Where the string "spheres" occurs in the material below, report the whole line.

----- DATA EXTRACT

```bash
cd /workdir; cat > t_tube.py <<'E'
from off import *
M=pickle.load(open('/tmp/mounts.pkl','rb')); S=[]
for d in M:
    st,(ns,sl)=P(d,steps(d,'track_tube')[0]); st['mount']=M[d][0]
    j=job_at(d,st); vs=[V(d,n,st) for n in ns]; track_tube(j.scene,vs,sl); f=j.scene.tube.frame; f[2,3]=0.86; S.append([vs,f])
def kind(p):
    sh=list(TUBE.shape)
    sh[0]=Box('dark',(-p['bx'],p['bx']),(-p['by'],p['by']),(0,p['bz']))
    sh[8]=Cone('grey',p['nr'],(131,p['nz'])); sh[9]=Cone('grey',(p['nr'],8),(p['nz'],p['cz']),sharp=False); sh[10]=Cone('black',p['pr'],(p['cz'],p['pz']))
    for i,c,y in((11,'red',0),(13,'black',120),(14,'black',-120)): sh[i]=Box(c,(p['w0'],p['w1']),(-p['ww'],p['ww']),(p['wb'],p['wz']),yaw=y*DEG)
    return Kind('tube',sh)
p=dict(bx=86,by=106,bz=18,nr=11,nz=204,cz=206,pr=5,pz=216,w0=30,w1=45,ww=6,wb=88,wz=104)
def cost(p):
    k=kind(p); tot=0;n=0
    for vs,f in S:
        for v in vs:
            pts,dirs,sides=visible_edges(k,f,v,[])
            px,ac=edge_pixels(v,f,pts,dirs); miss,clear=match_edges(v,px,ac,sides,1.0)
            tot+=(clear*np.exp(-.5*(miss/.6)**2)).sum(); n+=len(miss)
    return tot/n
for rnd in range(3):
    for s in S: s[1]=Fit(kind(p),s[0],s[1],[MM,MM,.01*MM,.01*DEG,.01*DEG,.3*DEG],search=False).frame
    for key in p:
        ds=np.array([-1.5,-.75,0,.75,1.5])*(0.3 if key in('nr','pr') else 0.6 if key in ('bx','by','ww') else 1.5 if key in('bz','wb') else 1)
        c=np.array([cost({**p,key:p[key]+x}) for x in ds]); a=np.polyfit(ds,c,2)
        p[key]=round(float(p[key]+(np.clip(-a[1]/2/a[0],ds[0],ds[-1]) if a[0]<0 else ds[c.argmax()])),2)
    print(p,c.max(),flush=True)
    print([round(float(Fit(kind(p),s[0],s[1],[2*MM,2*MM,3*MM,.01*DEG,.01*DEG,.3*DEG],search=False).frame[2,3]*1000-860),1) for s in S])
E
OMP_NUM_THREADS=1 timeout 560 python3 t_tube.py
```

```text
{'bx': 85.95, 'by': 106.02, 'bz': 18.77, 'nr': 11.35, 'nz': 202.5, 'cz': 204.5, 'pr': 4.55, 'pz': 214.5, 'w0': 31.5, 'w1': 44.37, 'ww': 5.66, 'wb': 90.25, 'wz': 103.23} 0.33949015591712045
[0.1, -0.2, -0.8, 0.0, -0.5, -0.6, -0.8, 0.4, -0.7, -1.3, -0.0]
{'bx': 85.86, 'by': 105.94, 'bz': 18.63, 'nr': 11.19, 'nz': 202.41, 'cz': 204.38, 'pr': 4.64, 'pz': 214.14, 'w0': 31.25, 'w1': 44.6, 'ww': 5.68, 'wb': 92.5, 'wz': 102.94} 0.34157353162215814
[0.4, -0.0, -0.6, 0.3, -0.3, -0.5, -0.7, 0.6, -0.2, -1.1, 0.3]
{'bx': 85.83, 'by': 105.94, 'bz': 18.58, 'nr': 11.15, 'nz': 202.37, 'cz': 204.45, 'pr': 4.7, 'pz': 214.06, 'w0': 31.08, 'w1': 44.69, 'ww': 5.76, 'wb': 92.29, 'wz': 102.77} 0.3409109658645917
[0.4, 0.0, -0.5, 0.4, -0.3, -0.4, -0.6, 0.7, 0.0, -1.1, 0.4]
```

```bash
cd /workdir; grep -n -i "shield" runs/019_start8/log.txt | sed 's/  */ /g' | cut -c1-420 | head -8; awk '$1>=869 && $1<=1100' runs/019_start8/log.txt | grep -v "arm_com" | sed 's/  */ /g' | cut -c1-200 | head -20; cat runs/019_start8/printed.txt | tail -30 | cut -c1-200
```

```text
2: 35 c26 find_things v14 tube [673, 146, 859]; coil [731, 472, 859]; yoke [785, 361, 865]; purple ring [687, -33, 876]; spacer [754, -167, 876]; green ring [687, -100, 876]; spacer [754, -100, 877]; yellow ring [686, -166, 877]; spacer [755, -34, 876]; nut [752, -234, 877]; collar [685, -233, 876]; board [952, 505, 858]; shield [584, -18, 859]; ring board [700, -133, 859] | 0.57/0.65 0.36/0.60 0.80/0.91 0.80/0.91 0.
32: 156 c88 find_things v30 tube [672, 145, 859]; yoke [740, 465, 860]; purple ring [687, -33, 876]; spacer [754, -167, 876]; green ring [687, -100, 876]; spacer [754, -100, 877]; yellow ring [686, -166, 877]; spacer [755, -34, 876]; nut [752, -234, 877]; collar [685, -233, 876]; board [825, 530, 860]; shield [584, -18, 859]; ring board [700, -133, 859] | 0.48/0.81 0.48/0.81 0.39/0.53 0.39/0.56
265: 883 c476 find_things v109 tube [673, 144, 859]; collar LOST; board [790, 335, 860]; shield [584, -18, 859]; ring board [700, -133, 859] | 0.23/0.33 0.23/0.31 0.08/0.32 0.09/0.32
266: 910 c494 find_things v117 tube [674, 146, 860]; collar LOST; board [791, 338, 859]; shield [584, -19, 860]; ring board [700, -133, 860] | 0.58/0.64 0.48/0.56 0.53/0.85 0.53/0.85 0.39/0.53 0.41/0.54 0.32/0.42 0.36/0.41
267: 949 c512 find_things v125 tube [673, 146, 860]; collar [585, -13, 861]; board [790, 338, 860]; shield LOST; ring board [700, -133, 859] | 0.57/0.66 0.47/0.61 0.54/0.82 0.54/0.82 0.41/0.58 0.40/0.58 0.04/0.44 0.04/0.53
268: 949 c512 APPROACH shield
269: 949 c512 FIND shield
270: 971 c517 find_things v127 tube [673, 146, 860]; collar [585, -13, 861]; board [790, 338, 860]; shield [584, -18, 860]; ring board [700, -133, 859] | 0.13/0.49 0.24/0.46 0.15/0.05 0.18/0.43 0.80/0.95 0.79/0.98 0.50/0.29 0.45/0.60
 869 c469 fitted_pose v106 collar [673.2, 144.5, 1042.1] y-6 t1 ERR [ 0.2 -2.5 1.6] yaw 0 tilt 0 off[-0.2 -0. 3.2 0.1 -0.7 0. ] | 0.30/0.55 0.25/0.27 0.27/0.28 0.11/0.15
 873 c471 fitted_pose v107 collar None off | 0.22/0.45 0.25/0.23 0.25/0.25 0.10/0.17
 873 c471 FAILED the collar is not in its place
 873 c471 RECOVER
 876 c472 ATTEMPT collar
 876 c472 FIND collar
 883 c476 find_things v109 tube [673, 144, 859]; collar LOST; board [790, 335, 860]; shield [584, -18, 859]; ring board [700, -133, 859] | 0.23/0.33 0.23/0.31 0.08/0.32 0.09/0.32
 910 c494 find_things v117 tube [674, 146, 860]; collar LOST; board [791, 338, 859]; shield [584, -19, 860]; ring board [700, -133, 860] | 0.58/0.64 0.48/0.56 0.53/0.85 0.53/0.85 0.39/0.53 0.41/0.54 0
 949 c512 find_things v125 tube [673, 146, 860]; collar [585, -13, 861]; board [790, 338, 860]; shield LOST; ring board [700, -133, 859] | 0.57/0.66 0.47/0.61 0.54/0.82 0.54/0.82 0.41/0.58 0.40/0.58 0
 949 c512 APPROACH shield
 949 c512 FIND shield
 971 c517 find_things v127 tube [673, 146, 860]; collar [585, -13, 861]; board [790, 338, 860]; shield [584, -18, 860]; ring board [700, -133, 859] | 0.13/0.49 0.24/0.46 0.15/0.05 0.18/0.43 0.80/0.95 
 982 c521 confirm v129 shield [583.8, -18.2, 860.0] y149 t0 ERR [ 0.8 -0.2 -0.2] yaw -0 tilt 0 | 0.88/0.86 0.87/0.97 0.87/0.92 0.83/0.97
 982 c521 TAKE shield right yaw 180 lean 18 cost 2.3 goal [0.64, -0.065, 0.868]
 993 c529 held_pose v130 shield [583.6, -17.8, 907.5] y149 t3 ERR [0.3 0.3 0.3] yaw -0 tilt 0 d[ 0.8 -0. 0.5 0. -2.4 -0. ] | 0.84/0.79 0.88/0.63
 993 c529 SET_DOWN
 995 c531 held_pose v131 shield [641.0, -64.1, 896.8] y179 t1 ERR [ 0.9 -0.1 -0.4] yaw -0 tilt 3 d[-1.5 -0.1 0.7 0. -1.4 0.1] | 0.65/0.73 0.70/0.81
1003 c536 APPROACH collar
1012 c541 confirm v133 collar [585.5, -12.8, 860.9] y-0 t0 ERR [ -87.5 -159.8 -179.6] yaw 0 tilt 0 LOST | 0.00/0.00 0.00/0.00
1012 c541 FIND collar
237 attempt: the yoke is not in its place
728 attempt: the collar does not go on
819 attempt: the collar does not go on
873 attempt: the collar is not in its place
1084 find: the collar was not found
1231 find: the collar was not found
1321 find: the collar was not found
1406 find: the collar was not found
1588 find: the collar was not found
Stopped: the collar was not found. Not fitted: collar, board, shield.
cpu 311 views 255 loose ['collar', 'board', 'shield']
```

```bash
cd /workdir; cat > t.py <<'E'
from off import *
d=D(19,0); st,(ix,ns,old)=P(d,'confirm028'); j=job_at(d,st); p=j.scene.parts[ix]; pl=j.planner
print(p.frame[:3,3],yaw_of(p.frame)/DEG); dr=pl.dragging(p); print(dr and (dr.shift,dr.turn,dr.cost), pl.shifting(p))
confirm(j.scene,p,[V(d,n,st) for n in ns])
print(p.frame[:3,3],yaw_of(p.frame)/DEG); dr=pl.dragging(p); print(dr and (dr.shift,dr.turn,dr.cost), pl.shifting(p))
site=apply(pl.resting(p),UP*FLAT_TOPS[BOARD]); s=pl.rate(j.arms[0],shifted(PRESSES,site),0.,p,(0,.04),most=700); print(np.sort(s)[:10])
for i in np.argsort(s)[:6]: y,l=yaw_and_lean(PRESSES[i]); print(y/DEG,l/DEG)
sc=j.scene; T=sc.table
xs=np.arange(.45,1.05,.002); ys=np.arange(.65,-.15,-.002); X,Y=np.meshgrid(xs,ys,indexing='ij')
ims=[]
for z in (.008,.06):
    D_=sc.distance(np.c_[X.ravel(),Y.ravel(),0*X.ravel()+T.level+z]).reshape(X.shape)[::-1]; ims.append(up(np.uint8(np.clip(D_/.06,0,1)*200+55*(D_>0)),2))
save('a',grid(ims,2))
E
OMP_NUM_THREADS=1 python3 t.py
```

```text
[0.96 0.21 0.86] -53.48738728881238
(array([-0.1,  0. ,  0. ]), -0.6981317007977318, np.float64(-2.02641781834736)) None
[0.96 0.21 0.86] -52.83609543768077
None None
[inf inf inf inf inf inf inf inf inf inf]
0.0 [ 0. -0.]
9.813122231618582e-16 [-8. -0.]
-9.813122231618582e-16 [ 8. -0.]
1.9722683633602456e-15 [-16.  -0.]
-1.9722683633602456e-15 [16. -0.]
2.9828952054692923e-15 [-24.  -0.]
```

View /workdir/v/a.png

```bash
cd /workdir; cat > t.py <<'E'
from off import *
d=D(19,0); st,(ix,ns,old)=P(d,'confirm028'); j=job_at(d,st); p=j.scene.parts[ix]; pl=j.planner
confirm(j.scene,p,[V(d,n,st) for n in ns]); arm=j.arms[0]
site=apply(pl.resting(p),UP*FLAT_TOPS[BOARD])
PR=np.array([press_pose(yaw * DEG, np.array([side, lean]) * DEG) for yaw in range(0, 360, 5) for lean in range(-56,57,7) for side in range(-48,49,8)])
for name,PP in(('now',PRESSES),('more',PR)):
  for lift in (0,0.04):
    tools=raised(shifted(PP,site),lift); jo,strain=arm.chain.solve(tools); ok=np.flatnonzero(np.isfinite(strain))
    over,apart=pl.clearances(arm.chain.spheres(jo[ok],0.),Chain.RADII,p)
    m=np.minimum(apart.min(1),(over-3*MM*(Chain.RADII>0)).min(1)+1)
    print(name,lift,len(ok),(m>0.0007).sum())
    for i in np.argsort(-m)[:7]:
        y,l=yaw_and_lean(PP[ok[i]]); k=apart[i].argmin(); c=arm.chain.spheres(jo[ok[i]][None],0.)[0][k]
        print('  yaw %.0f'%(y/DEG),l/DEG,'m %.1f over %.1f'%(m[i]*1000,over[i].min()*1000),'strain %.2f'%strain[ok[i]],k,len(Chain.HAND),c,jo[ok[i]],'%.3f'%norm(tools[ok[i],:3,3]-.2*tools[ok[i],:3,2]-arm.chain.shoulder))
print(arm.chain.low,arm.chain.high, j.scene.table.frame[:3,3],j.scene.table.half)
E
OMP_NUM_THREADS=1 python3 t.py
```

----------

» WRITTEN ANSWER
    over,apart=pl.clearances(arm.chain.spheres(jo[ok],0.),Chain.RADII,p)
        y,l=yaw_and_lean(PP[ok[i]]); k=apart[i].argmin(); c=arm.chain.spheres(jo[ok[i]][None],0.)[0][k]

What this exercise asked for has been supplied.